The standards you hoist high on your academic mountainsides may be nothing more than flags which flutter in the wind but are then swept away in an avalanche of real life challenges which the Level 5 literacy and A* in English have done nothing to prepare you for. By all means drive up your standards – but know too when its time to take them down and replace them with snow shelters, bivouacs and tins of corned beef.

Hunter turns hunted: inspector turns inspectee?

In the Greek myth, the renowned hunter, Actaeon comes across, allegedly by mistake, Artemis bathing in a pool, naked – or, if you work in a school, without her hunting tunic on. In a moment of fury, she curses him, leaving him without the power of speech and more unluckily for him, turning him into a stag. His own hounds set upon him and tear him apart until there is nothing left of him, apart from his own hunting tunic, laying mournfully on the ground, dripping in blood, wondering where its once proud wearer had got to.

Actaeon is the mythic story of hunter turned hunted, of poacher turned gamekeeper, of your metamorphosis into something you once sought to control and even destroy. In schools these days, it is the story of dread of every inspector – turning into an inspectee, or even worse, a teacher.

The school inspector will be pleased that they are unlikely to find themselves in similar circumstances.
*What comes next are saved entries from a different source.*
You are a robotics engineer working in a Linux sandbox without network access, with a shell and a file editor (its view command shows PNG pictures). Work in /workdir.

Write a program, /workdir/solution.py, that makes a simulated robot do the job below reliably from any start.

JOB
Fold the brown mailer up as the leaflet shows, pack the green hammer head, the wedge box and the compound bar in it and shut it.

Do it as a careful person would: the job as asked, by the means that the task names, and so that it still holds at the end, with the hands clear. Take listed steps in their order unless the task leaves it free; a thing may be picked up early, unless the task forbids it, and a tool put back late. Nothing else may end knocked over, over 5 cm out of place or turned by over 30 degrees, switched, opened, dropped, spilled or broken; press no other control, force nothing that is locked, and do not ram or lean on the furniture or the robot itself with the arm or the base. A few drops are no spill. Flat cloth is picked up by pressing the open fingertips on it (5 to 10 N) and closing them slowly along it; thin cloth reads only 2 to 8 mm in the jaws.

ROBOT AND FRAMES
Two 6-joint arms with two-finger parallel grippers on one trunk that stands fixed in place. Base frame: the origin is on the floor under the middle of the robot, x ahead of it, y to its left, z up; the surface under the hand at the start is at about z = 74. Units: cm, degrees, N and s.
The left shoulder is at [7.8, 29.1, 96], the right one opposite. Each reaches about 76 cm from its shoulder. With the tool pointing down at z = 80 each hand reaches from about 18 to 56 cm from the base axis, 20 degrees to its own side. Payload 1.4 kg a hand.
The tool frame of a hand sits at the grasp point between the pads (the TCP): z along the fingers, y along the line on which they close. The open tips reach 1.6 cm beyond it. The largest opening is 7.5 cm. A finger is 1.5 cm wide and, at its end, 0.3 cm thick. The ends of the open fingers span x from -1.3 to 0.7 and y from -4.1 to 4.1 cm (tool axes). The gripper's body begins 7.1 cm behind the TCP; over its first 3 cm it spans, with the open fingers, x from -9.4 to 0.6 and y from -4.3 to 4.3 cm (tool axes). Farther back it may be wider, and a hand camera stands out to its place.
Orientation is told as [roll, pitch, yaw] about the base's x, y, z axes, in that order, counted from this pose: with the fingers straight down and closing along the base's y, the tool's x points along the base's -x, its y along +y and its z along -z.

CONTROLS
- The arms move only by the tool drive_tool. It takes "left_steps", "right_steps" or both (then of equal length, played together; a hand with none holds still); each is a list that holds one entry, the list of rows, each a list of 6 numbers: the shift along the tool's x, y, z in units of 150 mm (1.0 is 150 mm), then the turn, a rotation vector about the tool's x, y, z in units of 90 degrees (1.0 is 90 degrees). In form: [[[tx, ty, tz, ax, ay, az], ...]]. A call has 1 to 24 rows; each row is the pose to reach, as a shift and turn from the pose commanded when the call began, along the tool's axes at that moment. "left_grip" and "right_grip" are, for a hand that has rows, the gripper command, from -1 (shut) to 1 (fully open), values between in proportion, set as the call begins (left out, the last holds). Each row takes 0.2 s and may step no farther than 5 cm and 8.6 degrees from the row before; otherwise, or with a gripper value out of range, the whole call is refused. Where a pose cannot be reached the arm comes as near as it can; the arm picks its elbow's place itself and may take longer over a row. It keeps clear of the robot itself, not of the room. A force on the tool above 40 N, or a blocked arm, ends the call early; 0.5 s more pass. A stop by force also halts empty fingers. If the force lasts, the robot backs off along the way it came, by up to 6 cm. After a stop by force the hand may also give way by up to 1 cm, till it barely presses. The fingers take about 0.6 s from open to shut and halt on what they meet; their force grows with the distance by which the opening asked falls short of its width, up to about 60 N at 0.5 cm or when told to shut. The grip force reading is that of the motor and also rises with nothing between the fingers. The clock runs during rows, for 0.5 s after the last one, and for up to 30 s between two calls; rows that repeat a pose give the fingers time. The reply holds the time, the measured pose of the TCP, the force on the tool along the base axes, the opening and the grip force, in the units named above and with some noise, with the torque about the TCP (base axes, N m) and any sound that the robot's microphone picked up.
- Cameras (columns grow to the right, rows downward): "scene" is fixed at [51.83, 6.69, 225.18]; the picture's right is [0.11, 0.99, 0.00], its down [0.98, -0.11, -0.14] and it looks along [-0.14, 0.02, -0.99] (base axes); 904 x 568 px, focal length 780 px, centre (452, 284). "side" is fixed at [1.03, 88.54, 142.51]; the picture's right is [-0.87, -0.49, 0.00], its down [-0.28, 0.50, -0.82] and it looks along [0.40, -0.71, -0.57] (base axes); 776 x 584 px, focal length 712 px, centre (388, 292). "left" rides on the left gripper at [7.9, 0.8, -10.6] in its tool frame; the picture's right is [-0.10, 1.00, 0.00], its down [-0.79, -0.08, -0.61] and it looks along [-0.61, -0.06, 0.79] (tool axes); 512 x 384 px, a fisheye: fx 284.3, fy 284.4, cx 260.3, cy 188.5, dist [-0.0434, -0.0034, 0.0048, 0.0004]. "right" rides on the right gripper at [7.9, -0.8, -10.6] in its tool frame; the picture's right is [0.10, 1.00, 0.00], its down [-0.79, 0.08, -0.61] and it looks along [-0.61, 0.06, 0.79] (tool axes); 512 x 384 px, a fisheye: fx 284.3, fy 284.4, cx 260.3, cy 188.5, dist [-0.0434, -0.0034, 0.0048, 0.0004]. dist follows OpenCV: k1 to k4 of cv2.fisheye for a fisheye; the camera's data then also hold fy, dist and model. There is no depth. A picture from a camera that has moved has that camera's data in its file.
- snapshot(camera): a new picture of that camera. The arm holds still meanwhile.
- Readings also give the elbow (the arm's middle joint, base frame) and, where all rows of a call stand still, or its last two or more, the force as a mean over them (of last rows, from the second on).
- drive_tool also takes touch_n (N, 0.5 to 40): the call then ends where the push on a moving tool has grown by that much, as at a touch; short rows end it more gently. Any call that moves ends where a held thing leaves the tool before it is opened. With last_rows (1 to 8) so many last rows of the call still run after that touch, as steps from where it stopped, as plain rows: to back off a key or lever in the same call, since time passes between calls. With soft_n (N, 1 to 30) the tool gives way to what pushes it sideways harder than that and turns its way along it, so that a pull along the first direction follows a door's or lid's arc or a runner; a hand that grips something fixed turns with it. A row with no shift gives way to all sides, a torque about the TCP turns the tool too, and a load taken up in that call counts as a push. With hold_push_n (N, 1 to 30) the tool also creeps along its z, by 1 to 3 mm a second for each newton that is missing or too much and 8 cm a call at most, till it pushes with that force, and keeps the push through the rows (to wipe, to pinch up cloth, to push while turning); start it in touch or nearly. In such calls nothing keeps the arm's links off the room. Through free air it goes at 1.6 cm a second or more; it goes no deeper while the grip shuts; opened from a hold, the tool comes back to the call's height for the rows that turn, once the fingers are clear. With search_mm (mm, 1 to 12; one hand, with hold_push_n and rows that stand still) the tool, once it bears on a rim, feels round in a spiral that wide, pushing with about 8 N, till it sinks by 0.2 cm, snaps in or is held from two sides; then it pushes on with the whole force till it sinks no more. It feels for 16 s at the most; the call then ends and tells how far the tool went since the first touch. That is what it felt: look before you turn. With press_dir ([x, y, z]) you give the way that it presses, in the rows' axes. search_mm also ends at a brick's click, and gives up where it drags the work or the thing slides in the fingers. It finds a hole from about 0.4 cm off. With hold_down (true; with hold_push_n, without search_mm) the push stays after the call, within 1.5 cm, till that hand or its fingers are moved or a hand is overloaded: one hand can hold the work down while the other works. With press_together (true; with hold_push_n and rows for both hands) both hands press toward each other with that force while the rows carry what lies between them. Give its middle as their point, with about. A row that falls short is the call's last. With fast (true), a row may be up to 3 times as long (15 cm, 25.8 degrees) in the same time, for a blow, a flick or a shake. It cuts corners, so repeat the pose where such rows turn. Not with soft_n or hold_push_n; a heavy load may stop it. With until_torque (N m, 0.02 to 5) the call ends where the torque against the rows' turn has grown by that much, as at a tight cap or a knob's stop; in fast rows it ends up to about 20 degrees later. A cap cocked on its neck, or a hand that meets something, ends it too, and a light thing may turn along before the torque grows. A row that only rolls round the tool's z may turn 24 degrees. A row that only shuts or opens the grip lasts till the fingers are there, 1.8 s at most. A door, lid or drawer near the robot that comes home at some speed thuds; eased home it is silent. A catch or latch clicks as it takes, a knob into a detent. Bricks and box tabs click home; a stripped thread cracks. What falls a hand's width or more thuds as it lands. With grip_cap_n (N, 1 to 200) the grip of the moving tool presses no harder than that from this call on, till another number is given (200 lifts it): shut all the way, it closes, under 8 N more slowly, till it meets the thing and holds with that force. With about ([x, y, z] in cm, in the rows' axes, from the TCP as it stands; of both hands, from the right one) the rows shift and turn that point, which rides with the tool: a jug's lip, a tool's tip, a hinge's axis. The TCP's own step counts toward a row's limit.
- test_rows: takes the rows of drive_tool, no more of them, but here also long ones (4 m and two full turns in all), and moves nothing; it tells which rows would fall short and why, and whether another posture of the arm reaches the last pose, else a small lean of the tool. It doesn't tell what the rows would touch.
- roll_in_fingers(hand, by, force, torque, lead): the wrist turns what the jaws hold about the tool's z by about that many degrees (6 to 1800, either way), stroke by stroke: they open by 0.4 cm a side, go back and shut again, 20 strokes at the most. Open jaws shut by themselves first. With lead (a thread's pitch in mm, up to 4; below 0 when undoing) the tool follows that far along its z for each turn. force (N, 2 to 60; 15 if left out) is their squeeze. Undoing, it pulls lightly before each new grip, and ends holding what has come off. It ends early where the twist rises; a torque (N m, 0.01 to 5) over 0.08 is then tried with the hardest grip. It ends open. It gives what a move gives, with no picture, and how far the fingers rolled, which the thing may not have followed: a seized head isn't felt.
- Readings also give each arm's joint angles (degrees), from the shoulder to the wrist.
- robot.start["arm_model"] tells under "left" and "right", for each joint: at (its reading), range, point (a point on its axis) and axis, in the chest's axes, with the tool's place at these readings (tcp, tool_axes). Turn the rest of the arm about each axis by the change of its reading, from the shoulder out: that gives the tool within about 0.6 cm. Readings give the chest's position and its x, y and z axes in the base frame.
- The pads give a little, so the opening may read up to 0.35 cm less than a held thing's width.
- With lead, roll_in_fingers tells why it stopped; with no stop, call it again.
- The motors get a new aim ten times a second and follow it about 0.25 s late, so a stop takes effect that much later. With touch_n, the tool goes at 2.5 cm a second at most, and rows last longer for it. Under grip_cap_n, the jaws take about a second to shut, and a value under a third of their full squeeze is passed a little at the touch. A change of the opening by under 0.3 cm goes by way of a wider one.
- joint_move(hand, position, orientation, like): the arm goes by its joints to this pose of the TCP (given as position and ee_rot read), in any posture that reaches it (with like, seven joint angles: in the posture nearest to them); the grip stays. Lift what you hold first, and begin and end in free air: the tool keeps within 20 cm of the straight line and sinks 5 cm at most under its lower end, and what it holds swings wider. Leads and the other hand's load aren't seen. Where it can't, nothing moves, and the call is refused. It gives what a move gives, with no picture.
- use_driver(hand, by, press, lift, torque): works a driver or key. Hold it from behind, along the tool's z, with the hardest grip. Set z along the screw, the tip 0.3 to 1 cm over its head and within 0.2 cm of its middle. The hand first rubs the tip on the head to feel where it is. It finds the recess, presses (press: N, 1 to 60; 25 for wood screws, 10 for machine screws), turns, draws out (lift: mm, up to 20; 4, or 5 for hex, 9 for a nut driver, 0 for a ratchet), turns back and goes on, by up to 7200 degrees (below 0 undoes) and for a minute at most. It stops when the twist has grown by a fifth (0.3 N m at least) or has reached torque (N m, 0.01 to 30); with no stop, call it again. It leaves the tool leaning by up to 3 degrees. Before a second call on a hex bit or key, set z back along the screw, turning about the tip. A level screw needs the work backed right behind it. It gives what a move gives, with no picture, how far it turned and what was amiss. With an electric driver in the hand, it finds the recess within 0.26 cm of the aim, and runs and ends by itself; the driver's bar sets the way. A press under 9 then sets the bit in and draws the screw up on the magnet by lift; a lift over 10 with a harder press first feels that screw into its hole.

In just doing their job, and by just dropping into a schools for a friendly bit of school improvement, they will be relieved that one day they will not find themselves at the end of a vicious cursing onslaught from a head teacher, not turned into a teacher and not  then face the demanding ears eyes and mouths of the children who will torment them to an early ignominious messy ending.

The school inspector will be relieved that in the absence of any Greek mythic influences in schools – or Ted Hughes at the very least – they are unlikely to be turned from inspector to inspectee next to the school’s water cooler.

That will be good news for school inspectors, but perhaps disappointing news for those schools who will be facing their next inspection in the coming weeks. They would do well to swot up on their Ted Hughes as well as their School Improvement Plan.

Failing that, they could always take a leaf out of the Jim Carrey film, The Truman Show, which would help them immensely to make the inspector feel at home:

The OfSTED inspection: how to be in your very own Truman Show

The Truman Show is a film is set in a hypothetical town called Seahaven built in an enormous dome, and is dedicated to a continually running television show, The Truman Show. Only the central character, Truman Burbank, is unaware that he lives in an almost solipsistic constructed reality for the entertainment of those outside. The film follows his discovery of his situation and his attempts to escape. Central characters fake friendship to Truman, and in the case of his “wife”, bury their real feelings of disgust.

The OfSTED inspection is an example of a solipsistic epistemological position in that one’s own perceptions are the only things that can be known with certainty. The nature of the external world – schools — , the source of one’s perceptions — can not be conclusively known; they may not even exist at all. Truman himself can be viewed as an equivalent fictional school ofsted inspector who when visiting schools, tends to witness flowers decorating school corridors and toilet paper in the school toilets.

Inspection day can be presented as a lovely sunny day with bright blue skies; there’s not a care in the world, the children are well behaved and courteous, teachers well dressed and courteous, and its like this every day with pupils dutifully drinking water to enhance their learning and no-one objects to the Jamie Oliver inspired New School Dinner which has caused much wringing of hands and emptying of budgets.

But as in the Truman Show, the inspector is surrounded by central characters in the school who have to fake friendship and find methods to bury their real feelings of disgust in order to maintain the solipsistic constructed reality of the Government Inspector.